Personal Brand Vs Business Brand -which one should you choose?
If you are an entrepreneur working on launching a business, you may wonder whether it is best for you to build your company using business branding or personal branding. A business brand is built around an identity you create for your business and is independent of your personal name. A personal brand is built around you personally and your name and your business name will be one and the same.
What defines a personal brand?
A personal brand is centred around an individual. The brand encapsulates their strengths, personality, ideas and expertise, and they are at the centre of the brand, acting as an ambassador.
While a personal brand heroes one person, these businesses aren’t always small scale solopreneurs and freelancers. Well known personal brands such as Tony Maticevski, Collette Dinnigan, Marie Forleo, Tim Ferriss, Chris Ducker, Oprah Winfrey, Walt Disney and Amy Porterfield are all backed by teams.
A brand is simply how you are perceived by others, so a personal brand isn’t necessarily created with the goal of building a business. It can also help you to position yourself in a way that aids in becoming an influencer, in getting a promotion or securing a job. But, for the purposes of this article, I’m going to be focusing on building a personal brand with the intention of creating a business.

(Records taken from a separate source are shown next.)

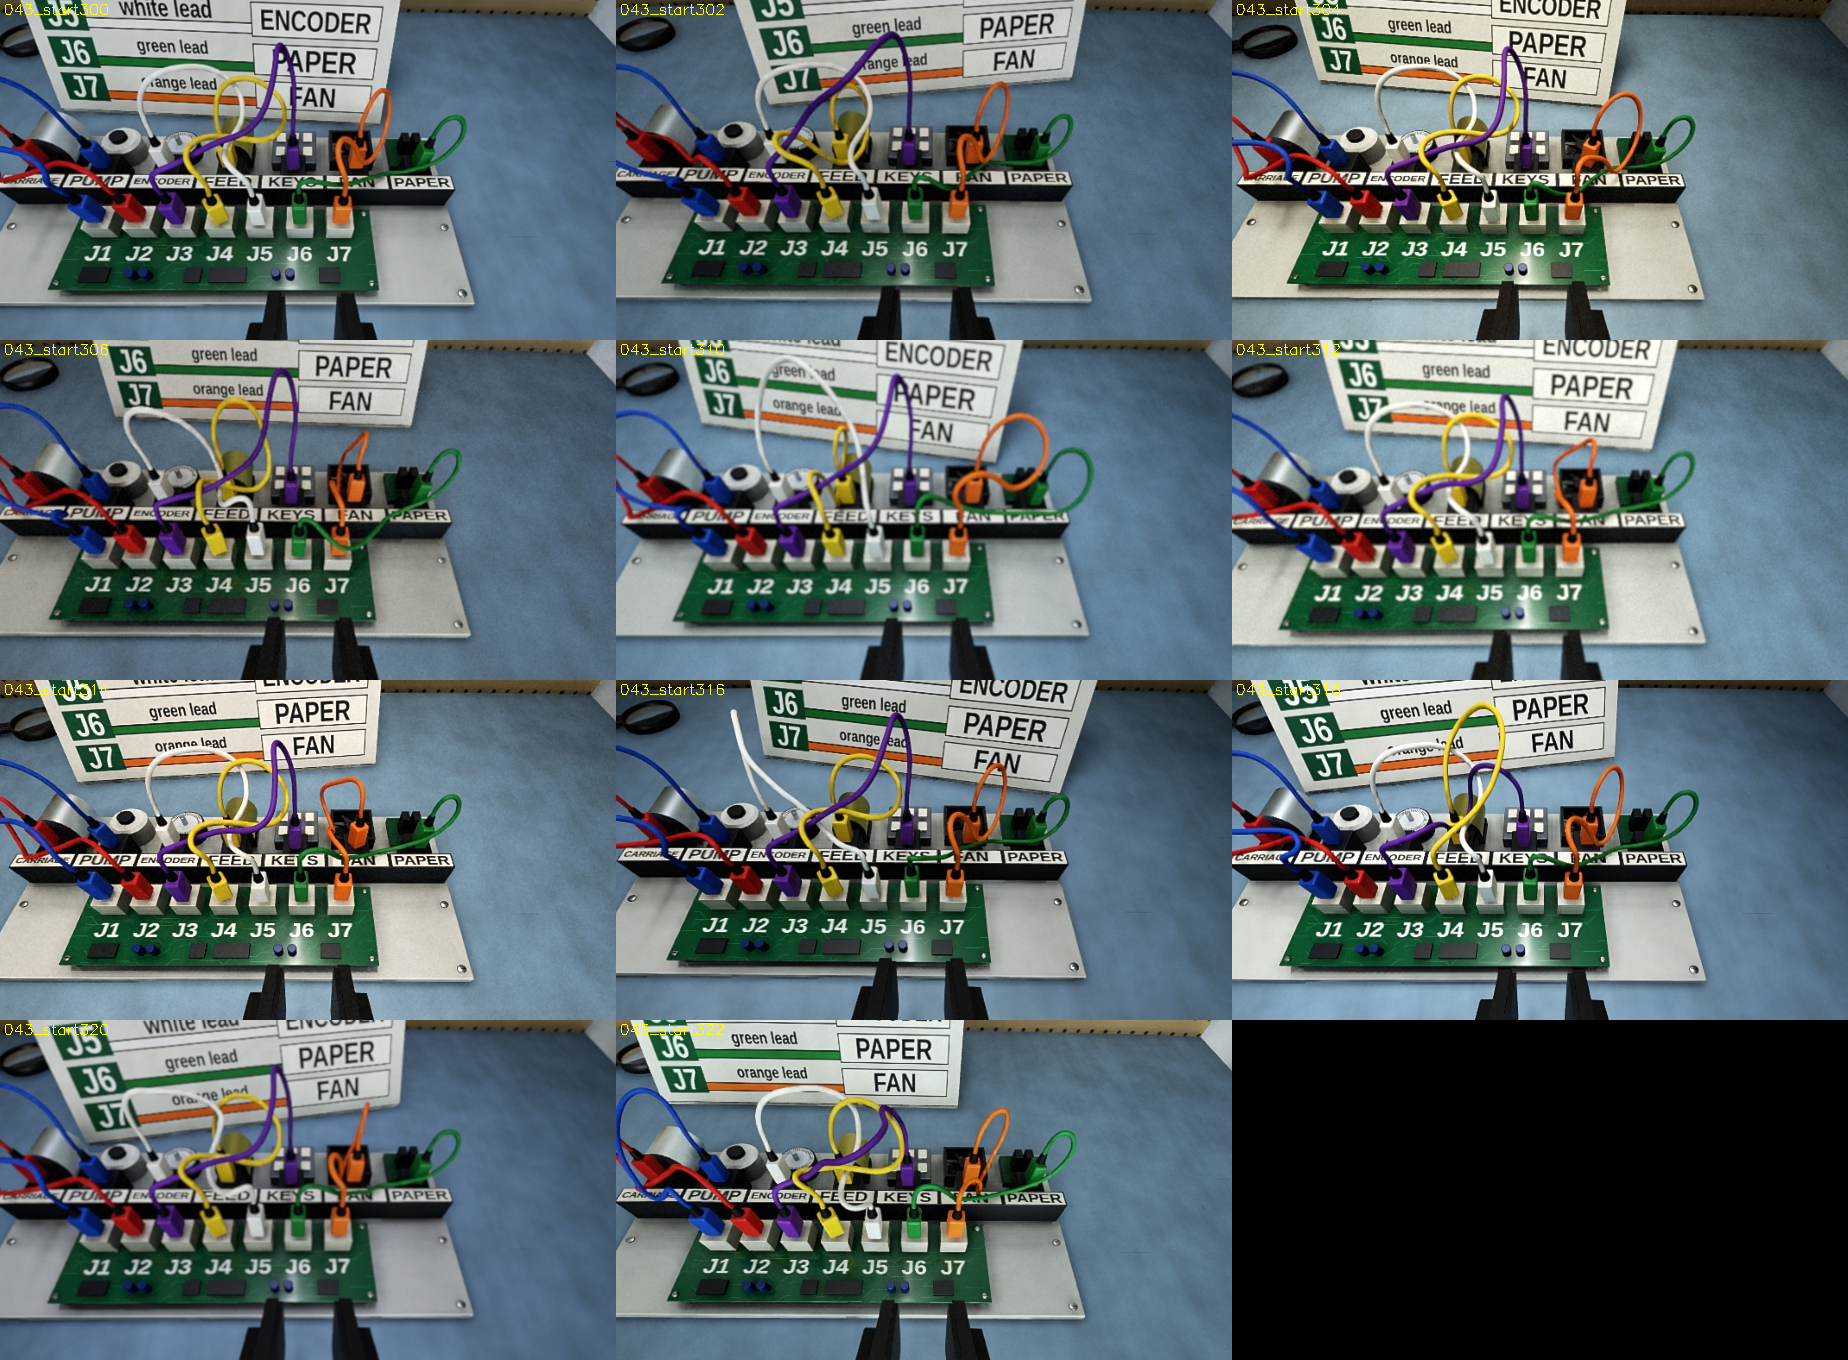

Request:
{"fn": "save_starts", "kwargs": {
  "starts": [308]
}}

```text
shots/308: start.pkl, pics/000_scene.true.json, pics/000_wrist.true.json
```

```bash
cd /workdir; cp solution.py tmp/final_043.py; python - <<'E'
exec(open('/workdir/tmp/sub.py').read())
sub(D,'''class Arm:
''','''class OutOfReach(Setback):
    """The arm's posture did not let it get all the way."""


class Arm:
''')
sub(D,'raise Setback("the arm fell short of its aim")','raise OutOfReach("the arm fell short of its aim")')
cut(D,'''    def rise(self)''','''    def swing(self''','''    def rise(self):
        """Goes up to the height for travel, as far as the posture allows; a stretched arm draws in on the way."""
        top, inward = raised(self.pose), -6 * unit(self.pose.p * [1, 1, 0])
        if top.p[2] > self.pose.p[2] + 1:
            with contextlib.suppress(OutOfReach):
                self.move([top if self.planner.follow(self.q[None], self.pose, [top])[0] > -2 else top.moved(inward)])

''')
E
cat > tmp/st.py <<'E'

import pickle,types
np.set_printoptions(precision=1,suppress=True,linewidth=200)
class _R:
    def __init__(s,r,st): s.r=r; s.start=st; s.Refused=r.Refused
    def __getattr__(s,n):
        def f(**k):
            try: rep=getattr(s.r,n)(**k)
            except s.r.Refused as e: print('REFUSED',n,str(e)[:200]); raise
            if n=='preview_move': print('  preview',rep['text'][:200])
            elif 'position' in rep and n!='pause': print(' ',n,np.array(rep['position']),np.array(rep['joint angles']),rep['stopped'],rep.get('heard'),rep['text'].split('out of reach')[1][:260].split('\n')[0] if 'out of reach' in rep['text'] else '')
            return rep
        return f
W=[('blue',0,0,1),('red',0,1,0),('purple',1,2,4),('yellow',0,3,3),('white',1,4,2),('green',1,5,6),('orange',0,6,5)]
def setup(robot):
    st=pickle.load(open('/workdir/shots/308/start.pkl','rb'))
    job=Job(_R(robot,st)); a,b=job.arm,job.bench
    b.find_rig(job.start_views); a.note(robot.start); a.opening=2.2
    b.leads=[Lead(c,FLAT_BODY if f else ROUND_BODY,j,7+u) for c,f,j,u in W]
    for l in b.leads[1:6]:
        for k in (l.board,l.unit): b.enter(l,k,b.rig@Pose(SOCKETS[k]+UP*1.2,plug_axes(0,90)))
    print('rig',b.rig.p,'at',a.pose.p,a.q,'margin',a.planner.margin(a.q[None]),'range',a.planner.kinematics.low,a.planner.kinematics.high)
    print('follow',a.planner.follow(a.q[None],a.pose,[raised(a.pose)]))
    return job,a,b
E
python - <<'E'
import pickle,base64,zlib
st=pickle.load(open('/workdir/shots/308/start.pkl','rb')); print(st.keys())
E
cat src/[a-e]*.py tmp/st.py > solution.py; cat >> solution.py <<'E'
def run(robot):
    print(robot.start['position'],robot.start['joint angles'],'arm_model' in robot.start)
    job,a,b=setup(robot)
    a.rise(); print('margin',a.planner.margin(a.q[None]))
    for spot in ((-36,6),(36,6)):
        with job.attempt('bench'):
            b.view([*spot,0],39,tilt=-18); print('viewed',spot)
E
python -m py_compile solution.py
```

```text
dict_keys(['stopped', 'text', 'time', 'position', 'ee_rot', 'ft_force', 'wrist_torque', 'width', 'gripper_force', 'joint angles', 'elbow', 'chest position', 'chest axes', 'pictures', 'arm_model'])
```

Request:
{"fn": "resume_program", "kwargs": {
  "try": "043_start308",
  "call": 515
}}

What defines a business brand?
A business brand is not named after one person, nor does it necessarily reflect one person’s values, ideas or opinions. Unlike personal brands, business brands do not have an existing ‘brand’ to build off, so are constructed from scratch. More often than not, business brands create the impression that more than one person is running or working for the business, which can make them sound big, even though they can be any size.
Ambassadors to business brands may be staff or owners of the organisation, celebrities or other prominent figures. For example Richard Branson has his own personal brand, and is also an ambassador for his business brand, Virgin. Similarly, Gary Vaynerchuk has his personal brand and uses is to grow his business brand, VaynerMedia.
So which option is best for you? Read on to explore the pros and cons of each.
People trust people more than they trust brands, so a personal brand can have a bigger impact on the behaviour and decisions of the audience
The opportunity to share personal stories strengthens the business brand by making both sides feel more relatable
Personal brands can take audiences with them if they pivot to another venture or business
There’s more room to grow with your personal brand and there are more opportunities within a personal brand.
Personal brands tend to be easier to create given all the tools that are available to us online like social media and personal website and logo design package.
They also allow for more flexibility. For instance, if the focus of your product offerings change, it will be easier for you to grow without having to change the name of your business.
Personal brands also are great launch pads for other business endeavours opening the door for speaking opportunities and other entrepreneurial goals.
They are also great for ‘one -person’ industries. They are ideal for artists, authors, coaches ,freelancers and speakers.
Maintaining a personal brand demands additional time and energy, otherwise it loses the equity built over time
Personal brands have a reflection on associated businesses, so communication needs to remain in sync with company-related messaging
You may not be able to state clearly what your company does in the name of a personal brand. Because of this, it will take some time before people start associating your name with the product or service you are providing. This could prove to be an obstacle in building your business.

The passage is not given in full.